Many people find the images more pleasing through an apochromatic refractor than they do through other scopes, like Schmidt-Cassegrains and reflectors. And, true enough, despite the lesser light-gathering power, I have to confess that if I can see an object in the Equinox, I prefer looking at it with the Equinox over the NexStar. Aperture be hanged, it’s just prettier. The fact that the Equinox has a shorter focal length makes it more useable during periods of poor seeing: there have been times when bad skies made viewing through the NexStar (focal length: 1250 mm) almost impossible, but I still got acceptable views through the Equinox (focal length: 500 mm).

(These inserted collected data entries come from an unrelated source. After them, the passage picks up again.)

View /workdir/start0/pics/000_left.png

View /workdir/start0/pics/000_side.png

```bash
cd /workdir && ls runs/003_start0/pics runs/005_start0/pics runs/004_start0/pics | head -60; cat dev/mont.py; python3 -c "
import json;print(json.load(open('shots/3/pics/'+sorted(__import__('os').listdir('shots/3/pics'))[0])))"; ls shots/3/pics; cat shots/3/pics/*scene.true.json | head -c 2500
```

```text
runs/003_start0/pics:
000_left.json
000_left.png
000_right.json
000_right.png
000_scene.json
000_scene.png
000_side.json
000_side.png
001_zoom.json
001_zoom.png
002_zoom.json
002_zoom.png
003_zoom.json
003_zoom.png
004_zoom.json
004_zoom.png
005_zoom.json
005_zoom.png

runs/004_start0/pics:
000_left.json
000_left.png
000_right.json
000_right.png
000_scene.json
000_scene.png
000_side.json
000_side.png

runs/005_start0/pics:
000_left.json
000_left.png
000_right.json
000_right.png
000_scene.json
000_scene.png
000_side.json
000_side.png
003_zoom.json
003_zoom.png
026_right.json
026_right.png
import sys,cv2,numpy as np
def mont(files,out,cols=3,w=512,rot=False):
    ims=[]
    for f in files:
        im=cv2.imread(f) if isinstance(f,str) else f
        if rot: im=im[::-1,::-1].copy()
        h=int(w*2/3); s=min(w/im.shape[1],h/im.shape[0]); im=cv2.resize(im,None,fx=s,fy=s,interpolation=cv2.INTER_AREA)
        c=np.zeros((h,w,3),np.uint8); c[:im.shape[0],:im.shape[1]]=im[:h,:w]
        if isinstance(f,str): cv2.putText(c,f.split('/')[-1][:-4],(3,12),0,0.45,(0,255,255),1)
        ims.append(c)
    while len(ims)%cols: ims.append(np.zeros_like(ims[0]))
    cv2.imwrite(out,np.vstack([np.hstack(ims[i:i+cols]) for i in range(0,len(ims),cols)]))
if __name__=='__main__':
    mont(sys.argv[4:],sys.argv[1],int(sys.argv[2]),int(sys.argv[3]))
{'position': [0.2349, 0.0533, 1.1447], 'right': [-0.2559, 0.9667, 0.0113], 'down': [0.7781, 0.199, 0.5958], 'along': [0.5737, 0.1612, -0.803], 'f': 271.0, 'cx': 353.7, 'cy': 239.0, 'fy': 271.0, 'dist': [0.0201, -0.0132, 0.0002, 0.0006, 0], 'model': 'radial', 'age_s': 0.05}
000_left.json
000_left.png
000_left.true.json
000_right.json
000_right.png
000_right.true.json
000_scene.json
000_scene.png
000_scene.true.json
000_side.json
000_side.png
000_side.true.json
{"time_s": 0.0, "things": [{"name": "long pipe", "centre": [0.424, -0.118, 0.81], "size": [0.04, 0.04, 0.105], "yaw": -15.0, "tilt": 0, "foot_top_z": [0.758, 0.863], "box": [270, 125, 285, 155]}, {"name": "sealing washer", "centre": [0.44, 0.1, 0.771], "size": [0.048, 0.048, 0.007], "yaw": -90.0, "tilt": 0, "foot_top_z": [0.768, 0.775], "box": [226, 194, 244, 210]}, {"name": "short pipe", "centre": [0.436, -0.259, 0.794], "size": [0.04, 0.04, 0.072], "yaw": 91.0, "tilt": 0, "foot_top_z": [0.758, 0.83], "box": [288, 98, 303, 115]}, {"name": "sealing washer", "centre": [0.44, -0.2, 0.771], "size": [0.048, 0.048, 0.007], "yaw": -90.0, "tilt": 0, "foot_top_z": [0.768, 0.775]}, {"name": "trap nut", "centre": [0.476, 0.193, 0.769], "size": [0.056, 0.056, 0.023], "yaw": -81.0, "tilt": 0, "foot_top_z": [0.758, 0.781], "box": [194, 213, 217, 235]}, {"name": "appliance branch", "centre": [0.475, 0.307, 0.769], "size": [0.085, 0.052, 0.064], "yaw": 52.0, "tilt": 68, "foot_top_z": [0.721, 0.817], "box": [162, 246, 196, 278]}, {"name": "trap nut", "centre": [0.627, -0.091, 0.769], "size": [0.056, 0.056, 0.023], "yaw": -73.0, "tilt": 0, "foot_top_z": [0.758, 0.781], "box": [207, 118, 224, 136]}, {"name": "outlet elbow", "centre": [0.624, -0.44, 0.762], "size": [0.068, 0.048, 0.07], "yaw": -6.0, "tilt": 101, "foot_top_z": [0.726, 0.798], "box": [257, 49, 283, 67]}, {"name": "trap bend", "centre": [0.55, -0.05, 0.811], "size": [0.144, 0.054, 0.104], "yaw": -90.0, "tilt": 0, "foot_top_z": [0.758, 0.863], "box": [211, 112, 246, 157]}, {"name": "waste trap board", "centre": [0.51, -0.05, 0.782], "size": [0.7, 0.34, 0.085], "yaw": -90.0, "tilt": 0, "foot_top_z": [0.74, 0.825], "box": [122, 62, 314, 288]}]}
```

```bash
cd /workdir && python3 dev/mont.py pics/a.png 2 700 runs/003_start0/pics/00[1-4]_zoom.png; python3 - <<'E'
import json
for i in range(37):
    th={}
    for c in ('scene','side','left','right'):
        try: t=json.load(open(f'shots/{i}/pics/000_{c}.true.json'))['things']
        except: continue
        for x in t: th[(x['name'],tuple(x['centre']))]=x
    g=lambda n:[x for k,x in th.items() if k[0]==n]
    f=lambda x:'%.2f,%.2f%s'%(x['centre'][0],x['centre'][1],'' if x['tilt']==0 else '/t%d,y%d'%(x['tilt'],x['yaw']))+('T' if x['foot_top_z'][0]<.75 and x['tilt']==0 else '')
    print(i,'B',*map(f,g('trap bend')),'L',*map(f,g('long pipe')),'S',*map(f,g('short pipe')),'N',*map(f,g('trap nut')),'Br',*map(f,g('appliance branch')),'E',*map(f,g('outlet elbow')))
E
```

Moving on to price, they’re both inexpensive scopes. They each cost around $800 (Canadian) nowadays, give or take a hundred (shop around). But the Equinox is more expensive, because with the NexStar, that $800 gets you, along with the optical tube, a computerized mount, a star diagonal, an eyepiece, and a red dot finder — all of which are extras with the Equinox. With the Equinox, the only extra is a case. A nice case, mind you, but you have to buy a bunch of other things before you can do anything.

NexStar 5 SE The NexStar is a good beginner’s scope; the Equinox isn’t. The NexStar comes with everything you need to start observing; the Equinox requires a lot of other stuff — with the presupposition that you already have that stuff.

But, having said that, while the NexStar comes with a lot of stuff for that $800 (or so), you do get what you pay for. The star diagonal and eyepiece are serviceable, but better stuff is out there if you want to upgrade. It’s a go-to scope, and works well within certain expectations, but I’ve had better results from the go-to on my HEQ5 Pro equatorial mount (which, to be fair, cost me $1,300). And there’s no lock on the altitude axis, which means I can nudge it out of alignment really easily. The upshot is that we often have to do multiple alignments a night as a result of our clumsiness or the NexStar’s inaccuracies.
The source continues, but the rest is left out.